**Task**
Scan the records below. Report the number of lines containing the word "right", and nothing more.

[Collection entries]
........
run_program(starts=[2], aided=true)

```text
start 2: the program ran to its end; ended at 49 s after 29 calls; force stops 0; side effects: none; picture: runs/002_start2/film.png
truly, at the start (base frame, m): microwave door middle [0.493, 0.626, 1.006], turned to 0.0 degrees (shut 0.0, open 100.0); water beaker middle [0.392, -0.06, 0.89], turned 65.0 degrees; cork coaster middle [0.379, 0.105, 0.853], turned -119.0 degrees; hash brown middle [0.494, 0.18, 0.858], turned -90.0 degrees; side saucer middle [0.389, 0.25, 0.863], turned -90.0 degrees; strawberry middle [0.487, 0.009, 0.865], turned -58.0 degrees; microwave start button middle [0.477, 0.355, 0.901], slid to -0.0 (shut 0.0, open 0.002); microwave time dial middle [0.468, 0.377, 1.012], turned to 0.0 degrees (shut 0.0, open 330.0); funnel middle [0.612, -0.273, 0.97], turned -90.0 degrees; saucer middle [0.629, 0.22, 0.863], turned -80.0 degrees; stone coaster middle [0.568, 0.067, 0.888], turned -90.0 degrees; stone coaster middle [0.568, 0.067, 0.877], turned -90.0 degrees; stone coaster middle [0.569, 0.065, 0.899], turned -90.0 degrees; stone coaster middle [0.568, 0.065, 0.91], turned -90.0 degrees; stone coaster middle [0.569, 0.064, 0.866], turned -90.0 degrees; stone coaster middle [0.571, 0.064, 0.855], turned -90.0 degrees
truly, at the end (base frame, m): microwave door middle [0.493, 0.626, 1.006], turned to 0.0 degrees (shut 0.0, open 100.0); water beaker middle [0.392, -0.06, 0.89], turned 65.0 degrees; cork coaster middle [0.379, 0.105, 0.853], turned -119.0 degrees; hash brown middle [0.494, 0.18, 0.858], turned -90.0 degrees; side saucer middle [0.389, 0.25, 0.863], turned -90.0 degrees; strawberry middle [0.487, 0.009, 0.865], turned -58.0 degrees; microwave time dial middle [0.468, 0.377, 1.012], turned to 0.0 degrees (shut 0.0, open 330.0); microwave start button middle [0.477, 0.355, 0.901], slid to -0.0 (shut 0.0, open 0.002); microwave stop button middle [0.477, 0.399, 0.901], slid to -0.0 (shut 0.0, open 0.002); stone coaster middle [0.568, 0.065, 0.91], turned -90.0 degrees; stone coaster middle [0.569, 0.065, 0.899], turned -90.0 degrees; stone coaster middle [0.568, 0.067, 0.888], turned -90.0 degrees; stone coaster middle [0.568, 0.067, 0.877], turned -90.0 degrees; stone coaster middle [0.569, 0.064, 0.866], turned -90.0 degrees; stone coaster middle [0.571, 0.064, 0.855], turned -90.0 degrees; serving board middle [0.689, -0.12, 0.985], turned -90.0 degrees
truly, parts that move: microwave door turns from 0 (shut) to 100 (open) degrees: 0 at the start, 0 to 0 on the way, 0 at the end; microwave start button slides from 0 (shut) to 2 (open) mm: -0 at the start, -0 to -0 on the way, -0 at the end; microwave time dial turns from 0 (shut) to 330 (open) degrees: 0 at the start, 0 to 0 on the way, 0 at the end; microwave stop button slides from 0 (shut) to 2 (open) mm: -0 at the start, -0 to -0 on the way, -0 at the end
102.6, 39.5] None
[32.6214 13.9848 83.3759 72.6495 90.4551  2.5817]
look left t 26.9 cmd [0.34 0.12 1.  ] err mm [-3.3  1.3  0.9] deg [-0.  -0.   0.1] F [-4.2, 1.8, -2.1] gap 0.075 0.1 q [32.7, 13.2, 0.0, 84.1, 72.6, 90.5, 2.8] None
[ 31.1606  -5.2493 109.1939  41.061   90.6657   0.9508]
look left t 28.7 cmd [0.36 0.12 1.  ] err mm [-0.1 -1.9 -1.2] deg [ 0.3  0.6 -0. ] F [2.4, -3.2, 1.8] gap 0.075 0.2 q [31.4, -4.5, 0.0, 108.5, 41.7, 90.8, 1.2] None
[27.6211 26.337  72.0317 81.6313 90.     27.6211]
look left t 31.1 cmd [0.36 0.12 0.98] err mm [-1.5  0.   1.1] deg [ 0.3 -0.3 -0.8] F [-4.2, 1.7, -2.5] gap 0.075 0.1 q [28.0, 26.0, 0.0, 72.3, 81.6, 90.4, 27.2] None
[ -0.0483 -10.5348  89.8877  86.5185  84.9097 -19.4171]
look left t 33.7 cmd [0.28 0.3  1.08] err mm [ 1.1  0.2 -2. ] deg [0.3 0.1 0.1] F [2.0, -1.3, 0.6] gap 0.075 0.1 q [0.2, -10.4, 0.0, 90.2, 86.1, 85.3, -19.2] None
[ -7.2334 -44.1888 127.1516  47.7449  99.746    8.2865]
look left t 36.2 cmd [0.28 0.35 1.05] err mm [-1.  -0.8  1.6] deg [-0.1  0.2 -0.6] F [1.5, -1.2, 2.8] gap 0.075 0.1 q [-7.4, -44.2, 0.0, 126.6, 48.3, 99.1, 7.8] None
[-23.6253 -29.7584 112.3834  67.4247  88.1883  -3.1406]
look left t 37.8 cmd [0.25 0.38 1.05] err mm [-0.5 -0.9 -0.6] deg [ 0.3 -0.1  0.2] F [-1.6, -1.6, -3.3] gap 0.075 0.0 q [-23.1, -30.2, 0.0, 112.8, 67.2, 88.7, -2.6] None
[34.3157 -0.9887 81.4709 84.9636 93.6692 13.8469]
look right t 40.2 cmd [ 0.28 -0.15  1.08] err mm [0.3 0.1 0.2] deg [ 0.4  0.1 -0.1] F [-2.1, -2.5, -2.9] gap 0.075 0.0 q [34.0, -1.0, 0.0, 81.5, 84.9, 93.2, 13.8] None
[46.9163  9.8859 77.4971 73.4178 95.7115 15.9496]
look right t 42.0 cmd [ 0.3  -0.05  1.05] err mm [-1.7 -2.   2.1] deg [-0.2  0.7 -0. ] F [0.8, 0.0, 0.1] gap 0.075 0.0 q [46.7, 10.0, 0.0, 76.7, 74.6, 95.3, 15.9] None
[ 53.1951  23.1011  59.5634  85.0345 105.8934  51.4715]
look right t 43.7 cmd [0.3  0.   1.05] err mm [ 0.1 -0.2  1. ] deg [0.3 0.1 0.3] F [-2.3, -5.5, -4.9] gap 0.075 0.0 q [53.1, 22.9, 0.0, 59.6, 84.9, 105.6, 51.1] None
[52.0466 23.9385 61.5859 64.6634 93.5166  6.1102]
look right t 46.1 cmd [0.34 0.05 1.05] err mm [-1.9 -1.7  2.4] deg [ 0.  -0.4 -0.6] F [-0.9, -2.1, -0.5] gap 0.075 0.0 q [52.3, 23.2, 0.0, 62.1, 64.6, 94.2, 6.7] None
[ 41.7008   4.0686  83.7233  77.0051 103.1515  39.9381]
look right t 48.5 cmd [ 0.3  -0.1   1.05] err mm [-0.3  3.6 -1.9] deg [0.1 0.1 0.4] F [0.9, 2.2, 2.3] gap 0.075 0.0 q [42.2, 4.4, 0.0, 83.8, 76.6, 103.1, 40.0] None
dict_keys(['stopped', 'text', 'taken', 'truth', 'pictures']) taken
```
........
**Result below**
5